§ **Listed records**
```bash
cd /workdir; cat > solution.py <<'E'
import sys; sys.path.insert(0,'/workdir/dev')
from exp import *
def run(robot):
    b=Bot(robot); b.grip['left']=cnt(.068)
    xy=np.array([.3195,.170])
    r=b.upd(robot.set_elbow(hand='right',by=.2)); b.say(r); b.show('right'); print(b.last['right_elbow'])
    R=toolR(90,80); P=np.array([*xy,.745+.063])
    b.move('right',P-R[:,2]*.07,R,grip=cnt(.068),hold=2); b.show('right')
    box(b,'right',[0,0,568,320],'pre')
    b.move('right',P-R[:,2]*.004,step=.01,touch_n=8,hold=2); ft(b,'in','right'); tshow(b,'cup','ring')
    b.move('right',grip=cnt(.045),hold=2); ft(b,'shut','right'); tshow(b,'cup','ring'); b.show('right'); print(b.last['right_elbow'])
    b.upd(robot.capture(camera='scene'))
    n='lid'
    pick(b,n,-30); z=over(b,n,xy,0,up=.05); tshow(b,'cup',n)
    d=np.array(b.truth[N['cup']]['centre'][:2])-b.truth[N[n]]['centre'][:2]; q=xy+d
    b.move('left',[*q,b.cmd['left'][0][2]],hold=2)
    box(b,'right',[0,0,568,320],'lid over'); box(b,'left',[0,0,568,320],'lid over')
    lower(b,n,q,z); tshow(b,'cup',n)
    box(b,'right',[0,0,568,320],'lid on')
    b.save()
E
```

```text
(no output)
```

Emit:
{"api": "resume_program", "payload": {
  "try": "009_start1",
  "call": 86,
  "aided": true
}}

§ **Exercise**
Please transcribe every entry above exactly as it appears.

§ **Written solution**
```bash
cd /workdir; cat > solution.py <<'E'
import sys; sys.path.insert(0,'/workdir/dev')
from exp import *
def run(robot):
    b=Bot(robot); b.grip['left']=cnt(.068)
    xy=np.array([.3195,.170])
    r=b.upd(robot.set_elbow(hand='right',by=.2)); b.say(r); b.show('right'); print(b.last['right_elbow'])
    R=toolR(90,80); P=np.array([*xy,.745+.063])
    b.move('right',P-R[:,2]*.07,R,grip=cnt(.068),hold=2); b.show('right')
    box(b,'right',[0,0,568,320],'pre')
    b.move('right',P-R[:,2]*.004,step=.01,touch_n=8,hold=2); ft(b,'in','right'); tshow(b,'cup','ring')
    b.move('right',grip=cnt(.045),hold=2); ft(b,'shut','right'); tshow(b,'cup','ring'); b.show('right'); print(b.last['right_elbow'])
    b.upd(robot.capture(camera='scene'))
    n='lid'
    pick(b,n,-30); z=over(b,n,xy,0,up=.05); tshow(b,'cup',n)
    d=np.array(b.truth[N['cup']]['centre'][:2])-b.truth[N[n]]['centre'][:2]; q=xy+d
    b.move('left',[*q,b.cmd['left'][0][2]],hold=2)
    box(b,'right',[0,0,568,320],'lid over'); box(b,'left',[0,0,568,320],'lid over')
    lower(b,n,q,z); tshow(b,'cup',n)
    box(b,'right',[0,0,568,320],'lid on')
    b.save()
E
```

```text
(no output)
```

Emit:
{"api": "resume_program", "payload": {
  "try": "009_start1",
  "call": 86,
  "aided": true
}}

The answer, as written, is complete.